5 Ways AI and ML Will Enhance Banking Customer Experiences of the Future

Among the plethora of technologies taking root in today’s retail banking sector, two of the most exciting are artificial intelligence (AI), or the capability of machines to simulate human thinking, and the branch of AI called machine learning (ML). An increasing number of banks have gone further than implementing digitized or automated solutions and have invested in AI and ML for key aspects like customer enrollment, loan application, customer service, and financial crime and compliance management.

Now that banks and their customers are several years into the digital age, it makes sense that AI, ML, and related technologies like artificial neural networks and deep learning have made an impact in the present. But how will these technologies continue to shape the future of customer experiences, and what’s in store for the retail banks that choose to embrace them?

At a glance, AI and ML in retail banking solutions have the potential to enhance the speed, accuracy, and efficiency of banking processes in ways that financial institutions have yet to imagine. They’ll also unlock new possibilities for “phygital” or hybrid “physical-digital” customer experiences, which seamlessly mesh the contributions of human agents and digital interfaces for complete front-to-end service. To illustrate further, here’s an overview of retail banking aspects that AI and ML are due to permanently transform:

Faster Digital Onboarding of Customers

The concept of digital onboarding is not necessarily new to today’s generation of customers, given that many would already choose to open new accounts online versus over the counter. But in the future of retail banking, new customers can expect onboarding to be even faster, more streamlined, more secure, and more personalized thanks to AI and ML technologies.

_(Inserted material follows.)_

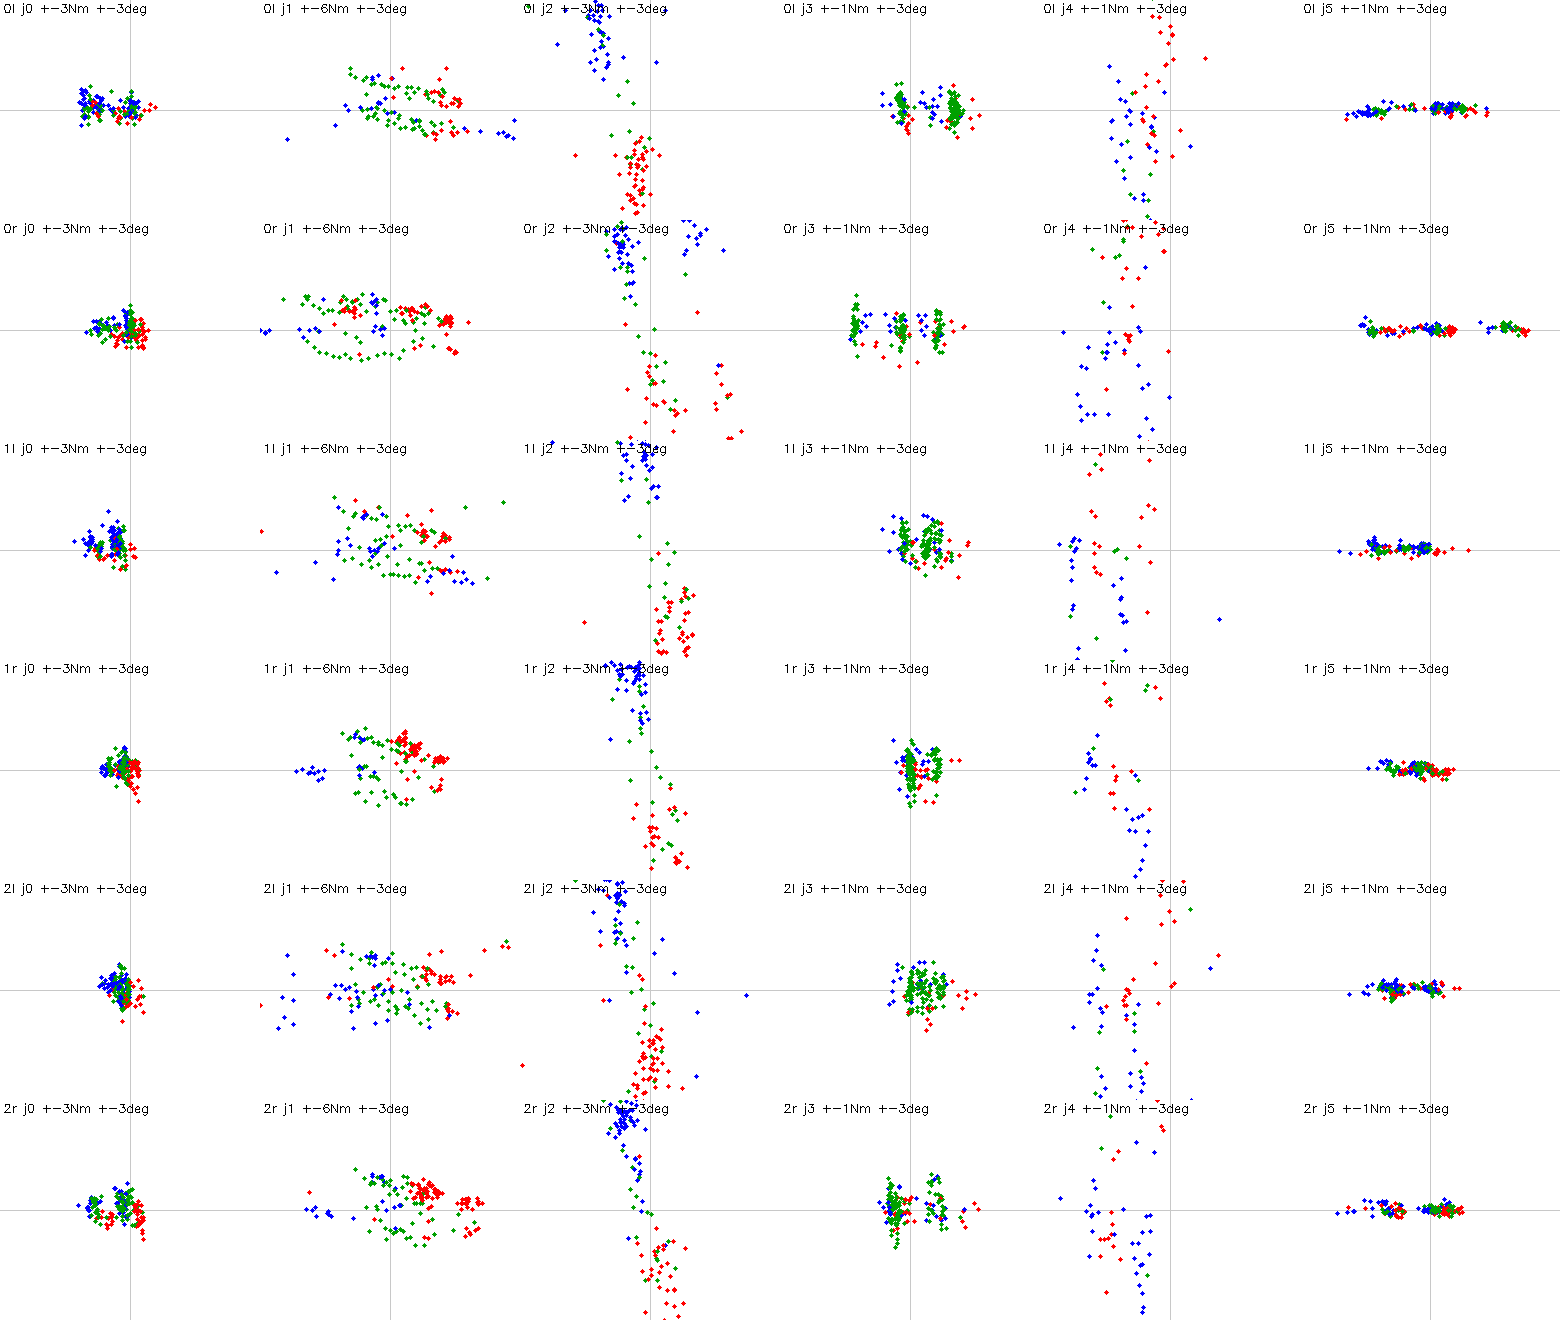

For example, a retail bank’s AI-driven solution can quickly process pertinent information about the customer’s preferences and current life stage, making it easier to advertise specific products and services during the customer’s introduction to the banking ecosystem. AI can also be used to implement quick but efficient verification processes to validate new customers’ identities. In terms of banking applications that will soon be driven by AI and ML, digital onboarding is one of the most obvious ones.

Immediate Origination Processes

AI and ML may also soon be utilized for origination processes. These are the multi-step processes that customers have to go through when they apply for home loans or mortgages.

Loan applications have traditionally been driven by manual processes since human staff must exercise judgment on matters like loan eligibility. Soon, however, AI and ML may help in ascribing eligibility and improve turnovers for loan applications through intelligent pre-qualification.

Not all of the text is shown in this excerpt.